“你放的那两只羊,三天走不出十里地。”李治良坐他旁边,小心打开布袋看了眼里面的东西,确认没事才合上。
张驰站在巷口望风,刀依旧没归鞘,眼睛盯着街面来回扫。蒋龙揉着脚踝,刚才翻墙时扭了一下,现在走路有点瘸。
“还能动?”王皓问他。
“能。”蒋龙咧嘴,“就是得慢点,跑不了《三岔口》了。”
“不用跑那么快。”王皓环顾一圈,“咱们现在得找个能喘口气的地方,等天黑再动。”
“这破地方能藏人?”雷淞然指着四周,“老鼠来了都嫌寒碜。”
“有地方就不错了。”史策摘下墨镜擦了擦,忽然顿住,眉头一拧。
“怎么?”王皓问。
“我想起来了。”她声音压低,“刚才在店里,货架不对劲。”
“啥货架?”雷淞然抬头。
“靠西墙那排,三个柜子背对墙,中间却留了道缝。”史策眯起眼,“正常摆货哪有这么干的?又不是怕人偷看背面。”
王皓眼神一动:“你是说……有暗道?”
“不止。”史策继续说,“我注意过,阳凡站的位置,脚底下那块砖颜色不一样,踩上去还有轻微回弹。”
“机关板?”蒋龙插嘴。
“有可能。”王皓沉吟,“阳凡看着窝囊,其实滑得很。他要是真跟马旭东没关系,刚才就不会偷偷往后退。”
“所以他是内鬼?”李治良声音发颤,“咱们在他店里待那么久……”
“现在想这个没用。”张驰回头,“问题是,他知道咱们跑了,会不会通风报信?”
“肯定会。”王皓点头,“但他不知道咱们往哪走。只要我们不露头,短时间内还算安全。”

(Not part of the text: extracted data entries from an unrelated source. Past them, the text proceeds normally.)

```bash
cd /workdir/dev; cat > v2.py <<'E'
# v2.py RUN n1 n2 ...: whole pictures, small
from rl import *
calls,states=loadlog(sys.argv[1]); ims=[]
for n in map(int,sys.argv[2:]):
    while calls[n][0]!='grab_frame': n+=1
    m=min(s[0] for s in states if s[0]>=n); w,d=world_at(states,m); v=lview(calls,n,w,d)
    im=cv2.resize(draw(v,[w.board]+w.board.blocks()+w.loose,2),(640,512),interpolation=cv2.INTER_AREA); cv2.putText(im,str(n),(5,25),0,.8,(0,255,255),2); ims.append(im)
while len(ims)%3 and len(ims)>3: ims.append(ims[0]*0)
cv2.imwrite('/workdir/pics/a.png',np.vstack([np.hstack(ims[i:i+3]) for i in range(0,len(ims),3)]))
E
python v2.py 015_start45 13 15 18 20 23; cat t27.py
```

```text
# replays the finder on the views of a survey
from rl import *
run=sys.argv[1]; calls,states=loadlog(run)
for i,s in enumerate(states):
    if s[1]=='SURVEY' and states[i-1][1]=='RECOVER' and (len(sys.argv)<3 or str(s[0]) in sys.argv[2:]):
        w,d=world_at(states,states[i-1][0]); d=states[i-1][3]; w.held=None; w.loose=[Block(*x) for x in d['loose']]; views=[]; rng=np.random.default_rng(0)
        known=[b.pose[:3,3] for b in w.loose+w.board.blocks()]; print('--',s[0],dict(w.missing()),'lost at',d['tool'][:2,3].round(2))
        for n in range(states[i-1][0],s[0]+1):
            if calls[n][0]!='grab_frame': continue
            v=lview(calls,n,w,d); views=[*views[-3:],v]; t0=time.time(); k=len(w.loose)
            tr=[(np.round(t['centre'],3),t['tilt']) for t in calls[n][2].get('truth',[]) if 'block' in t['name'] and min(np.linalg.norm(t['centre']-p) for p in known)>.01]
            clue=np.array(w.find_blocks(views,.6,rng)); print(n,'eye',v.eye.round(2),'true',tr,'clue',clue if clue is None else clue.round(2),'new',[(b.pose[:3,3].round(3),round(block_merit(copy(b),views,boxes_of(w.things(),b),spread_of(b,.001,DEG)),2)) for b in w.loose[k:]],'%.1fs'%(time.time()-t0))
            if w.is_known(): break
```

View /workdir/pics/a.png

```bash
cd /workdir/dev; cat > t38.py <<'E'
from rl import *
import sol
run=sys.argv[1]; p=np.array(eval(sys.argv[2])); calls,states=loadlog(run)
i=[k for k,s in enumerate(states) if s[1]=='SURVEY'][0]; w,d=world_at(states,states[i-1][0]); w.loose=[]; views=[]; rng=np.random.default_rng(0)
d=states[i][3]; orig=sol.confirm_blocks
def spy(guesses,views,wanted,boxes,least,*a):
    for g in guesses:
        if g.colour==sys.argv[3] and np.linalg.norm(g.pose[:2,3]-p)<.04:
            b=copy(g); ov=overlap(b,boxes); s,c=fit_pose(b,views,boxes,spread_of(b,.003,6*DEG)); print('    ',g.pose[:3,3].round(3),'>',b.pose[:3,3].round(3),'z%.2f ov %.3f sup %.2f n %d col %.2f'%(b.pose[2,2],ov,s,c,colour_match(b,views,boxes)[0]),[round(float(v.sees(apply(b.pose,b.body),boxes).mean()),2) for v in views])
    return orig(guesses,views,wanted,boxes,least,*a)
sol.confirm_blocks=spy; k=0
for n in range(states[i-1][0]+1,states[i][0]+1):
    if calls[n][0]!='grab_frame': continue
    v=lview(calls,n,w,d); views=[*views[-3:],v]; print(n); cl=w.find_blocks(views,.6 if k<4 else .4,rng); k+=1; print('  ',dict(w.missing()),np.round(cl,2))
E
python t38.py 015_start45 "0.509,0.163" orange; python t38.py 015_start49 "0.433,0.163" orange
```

“那接下来咋办?”雷淞然坐直了,“总不能在这儿等饿死吧?”
“先离开这片。”王皓站起身,拍了拍裤子上的灰,“往城西走,那边贫民区杂,容易混进去。”
“走可以。”史策戴上墨镜,“但我得说一句——阳凡那店里有问题,咱们不能再信任何古玩铺子。”
“当然不信。”王皓冷笑,“五千大洋的买卖,他敢拿块假玉璧糊弄我,就该想到有今天。”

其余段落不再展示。